Laura K M Han, Moji Aghajani, Brenda W J H Penninx, William E Copeland, Karolina A Aberg, Edwin J C G van den Oord.

Abstract: Psychol Med. 2024 Oct 7;54(12):1-9. doi: 10.1017/S0033291724001570. Online ahead of print.

Background:
Cross-sectional studies have identified health risks associated with epigenetic aging. However, it is unclear whether these risks make epigenetic clocks ‘tick faster’ (i.e. accelerate biological aging). The current study examines concurrent and lagged within-person changes of a variety of health risks associated with epigenetic aging.

Methods:
Individuals from the Great Smoky Mountains Study were followed from age 9 to 35 years. DNA methylation profiles were assessed from blood, at multiple timepoints (i.e. waves) for each individual. Health risks were psychiatric, lifestyle, and adversity factors. Concurrent (N = 539 individuals; 1029 assessments) and lagged (N = 380 individuals; 760 assessments) analyses were used to determine the link between health risks and epigenetic aging.

Results:
Concurrent models showed that BMI (r = 0.15, P_FDR < 0.01) was significantly correlated to epigenetic aging at the subject-level but not wave-level. Lagged models demonstrated that depressive symptoms (b = 1.67 months per symptom, P_FDR = 0.02) in adolescence accelerated epigenetic aging in adulthood, also when models were fully adjusted for BMI, smoking, and cannabis and alcohol use.

Conclusions:
Within-persons, changes in health risks were unaccompanied by concurrent changes in epigenetic aging, suggesting that it is unlikely for risks to immediately ‘accelerate’ epigenetic aging. However, time lagged analyses indicated that depressive symptoms in childhood/adolescence predicted epigenetic aging in adulthood. Together, findings suggest that age-related biological embedding of depressive symptoms is not instant but provides prognostic opportunities. Repeated measurements and longer follow-up times are needed to examine stable and dynamic contributions of childhood experiences to epigenetic aging across the lifespan.

Annotation

The finding:
In this study, the authors examine the relationship between multiple factors (including psychiatric symptoms) and epigenetic aging, as measured seemingly by their own, newly developed clock.

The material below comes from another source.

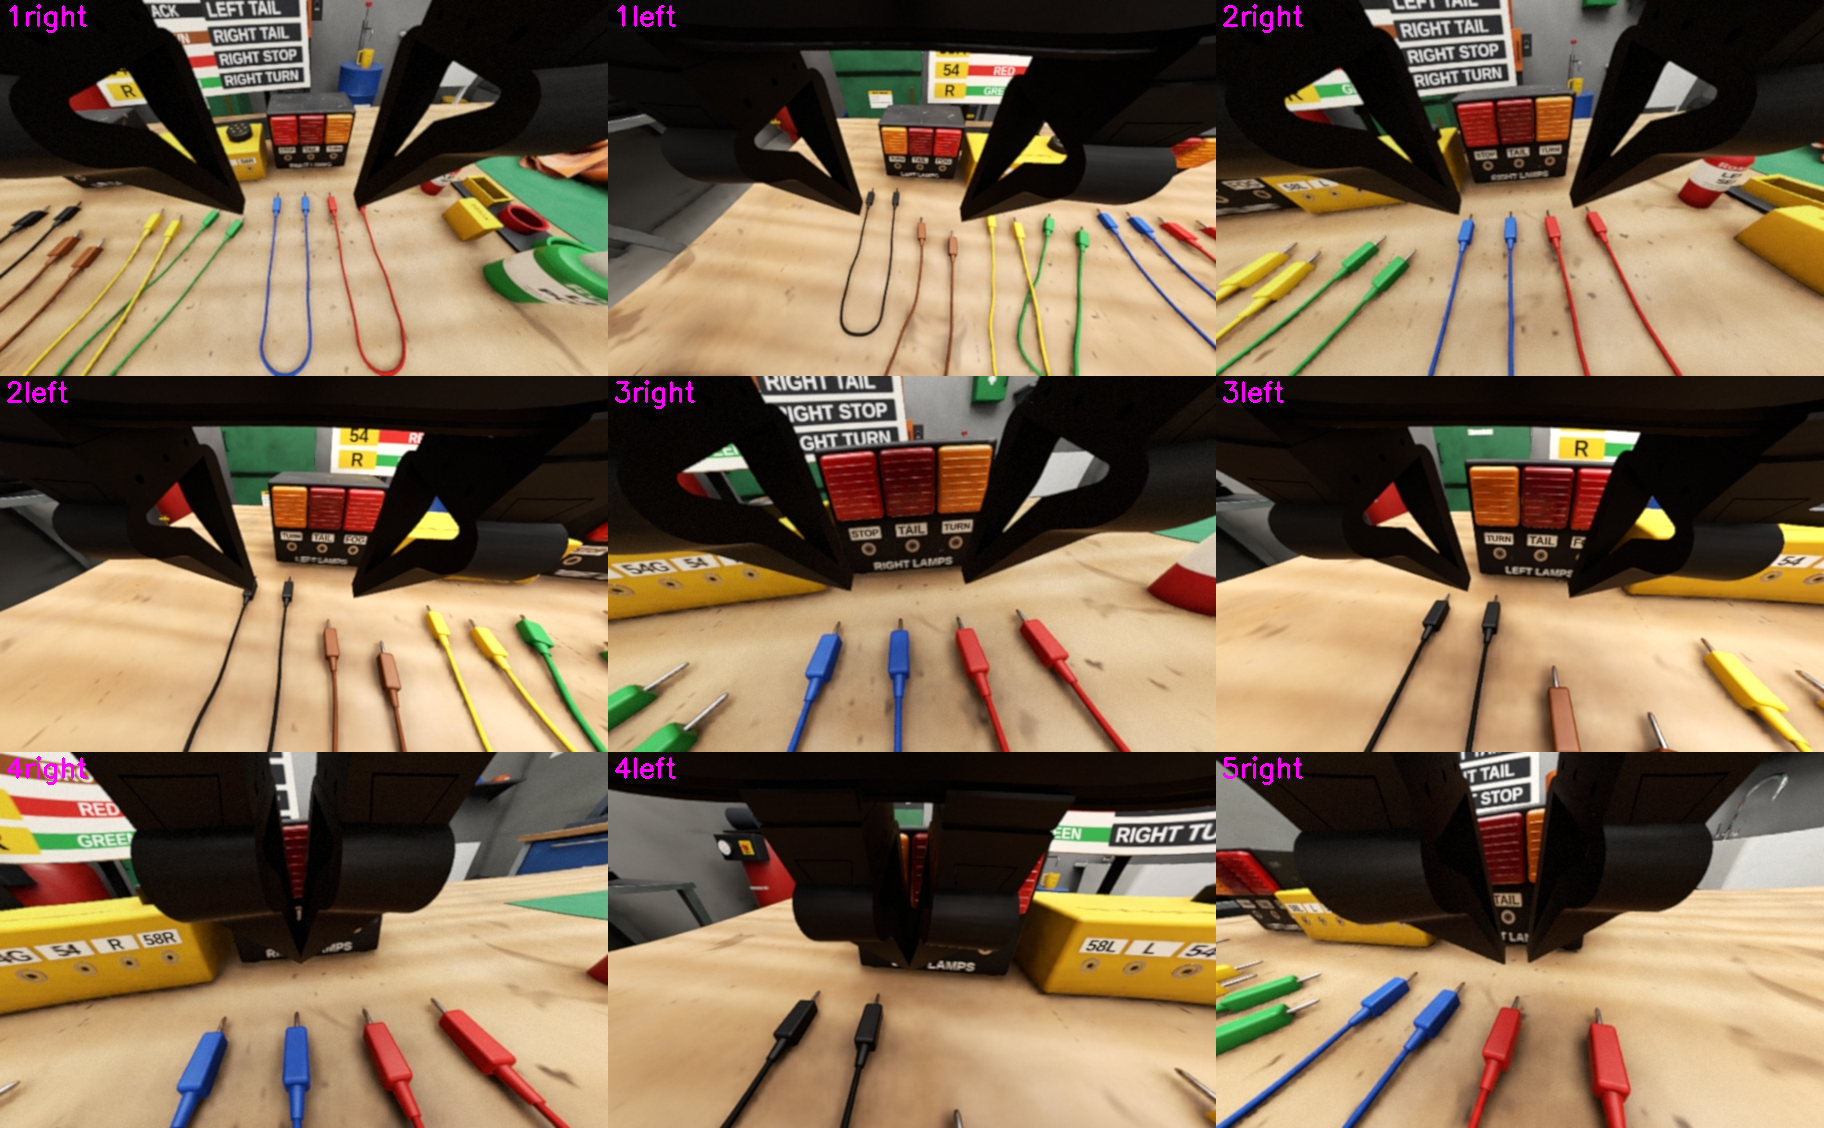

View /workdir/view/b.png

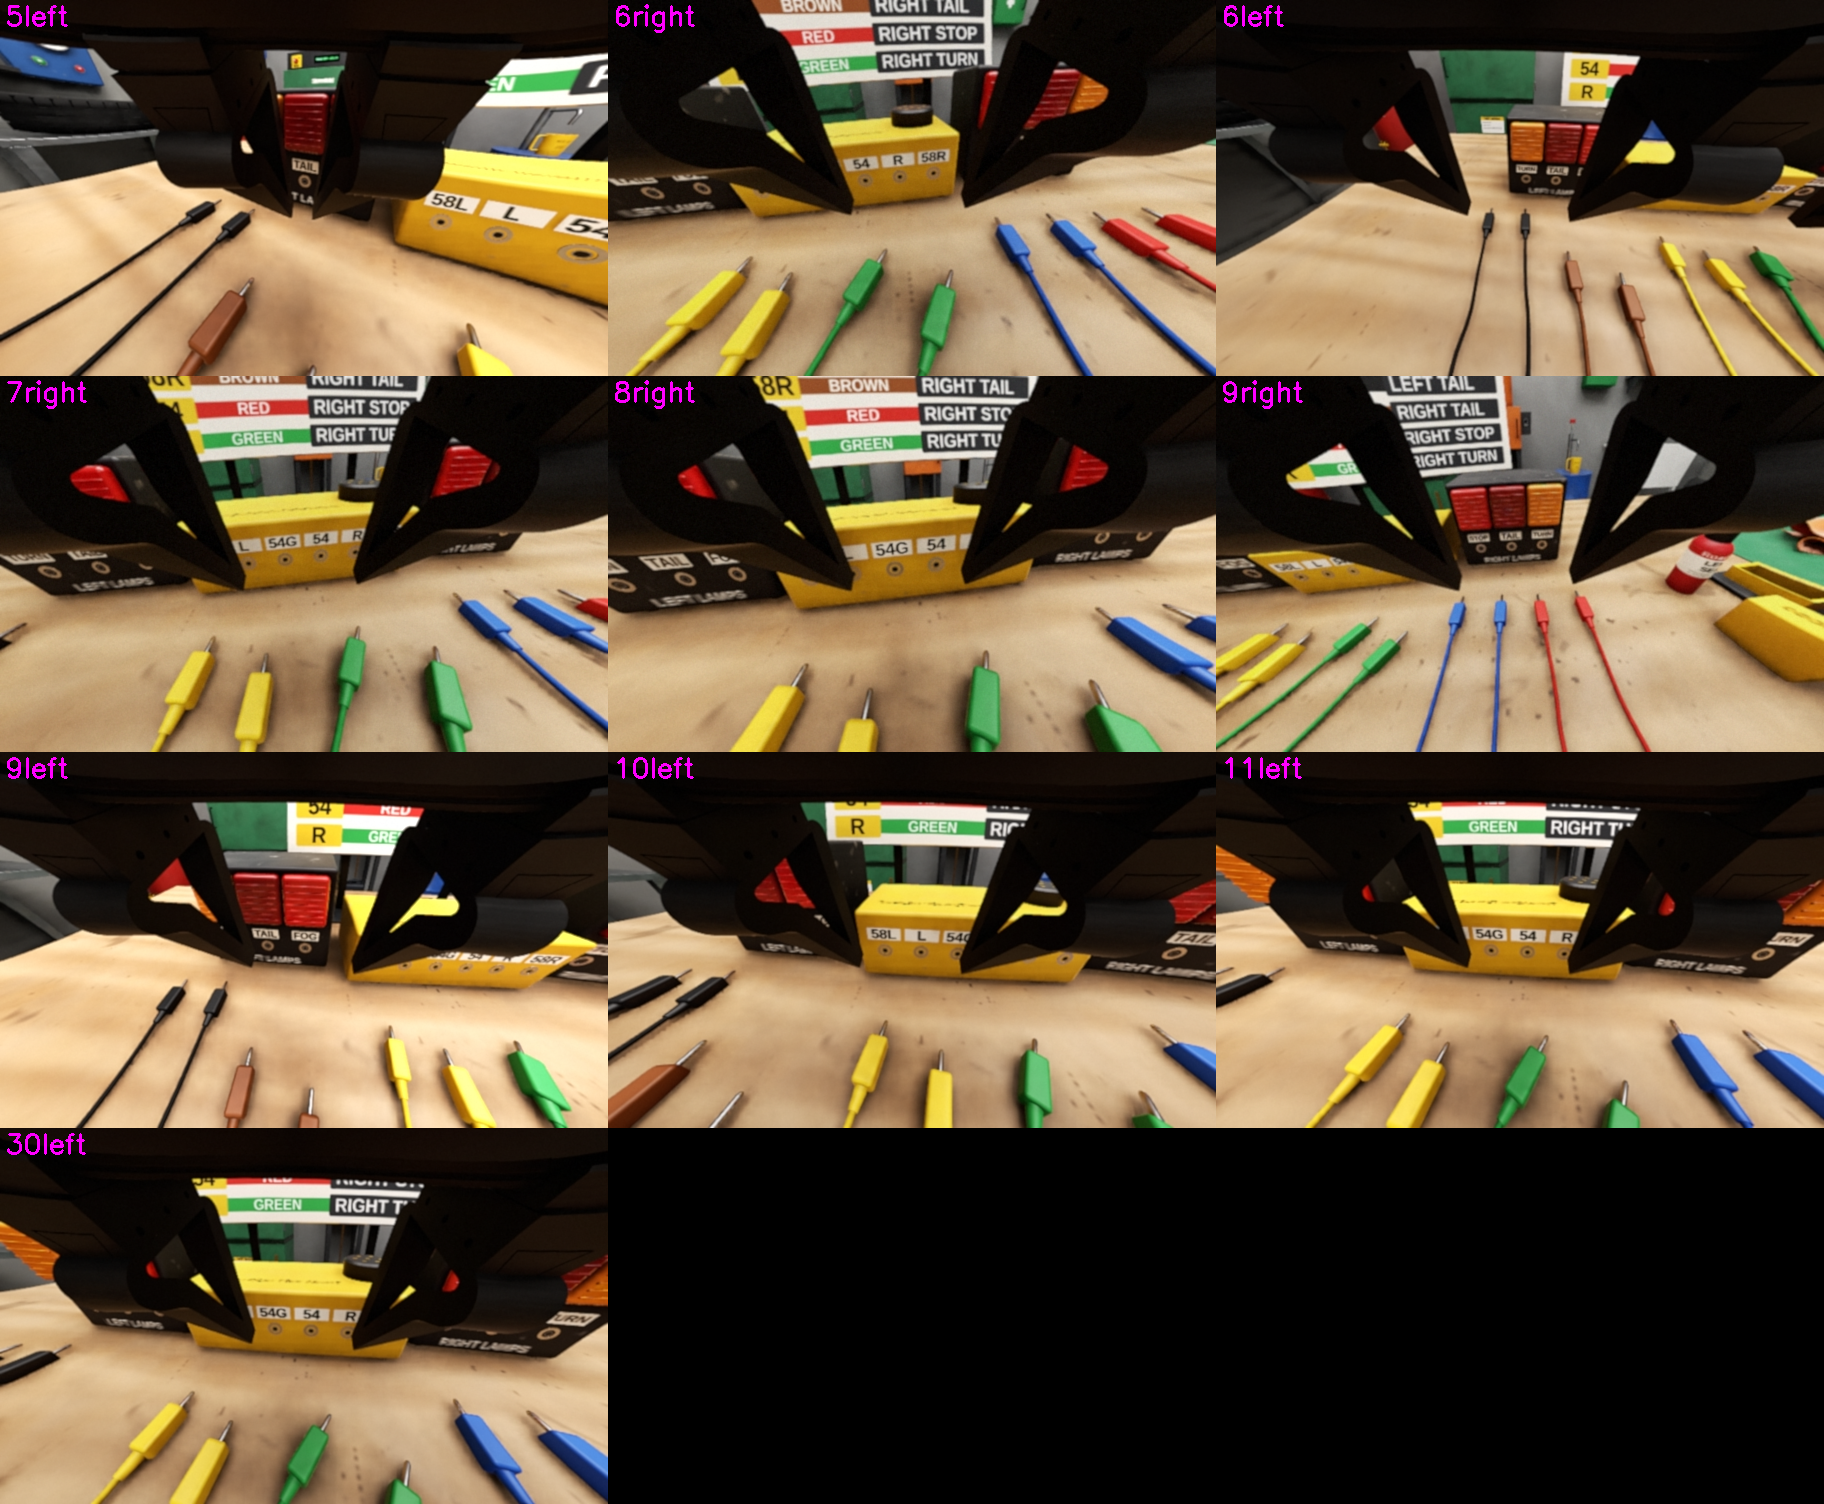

The authors suggest that there is a “lagged” effect of depressive symptoms, whereby depression does not cause immediate age acceleration, but instead depression now leads to accelerated age at a later timepoint. Notably, this lagging association between depression and epigenetic age remained significant even after correcting for BMI, smoking, cannabis, and alcohol use.

Strength and weaknesses:
The longitudinal design of this study, with epigenetic age measured in both childhood and adulthood, was a clear strength of this study, as was the attempt to adjust for potential confounding factors (e.g., BMI, smoking, substance use). A notable difference in this paper is that they did not use traditional methylation array platforms, but instead sequencing-based DNA methylation data, which led to them feeling it was necessary to develop their own clock. This does lead to a limitation of external validity, as this clock has not been clearly established and linked to health concerns yet.

Relevance:
These findings suggest that depressive symptoms may have lasting effects later in life. While the authors did not assess for treatment of psychiatric symptoms, it would be reasonable to hypothesize that, if depressive symptoms have a lagged effect on epigenetic aging, then prompt treatment may be able to mitigate some of those effects (though of course, more studies would be needed to demonstrate this).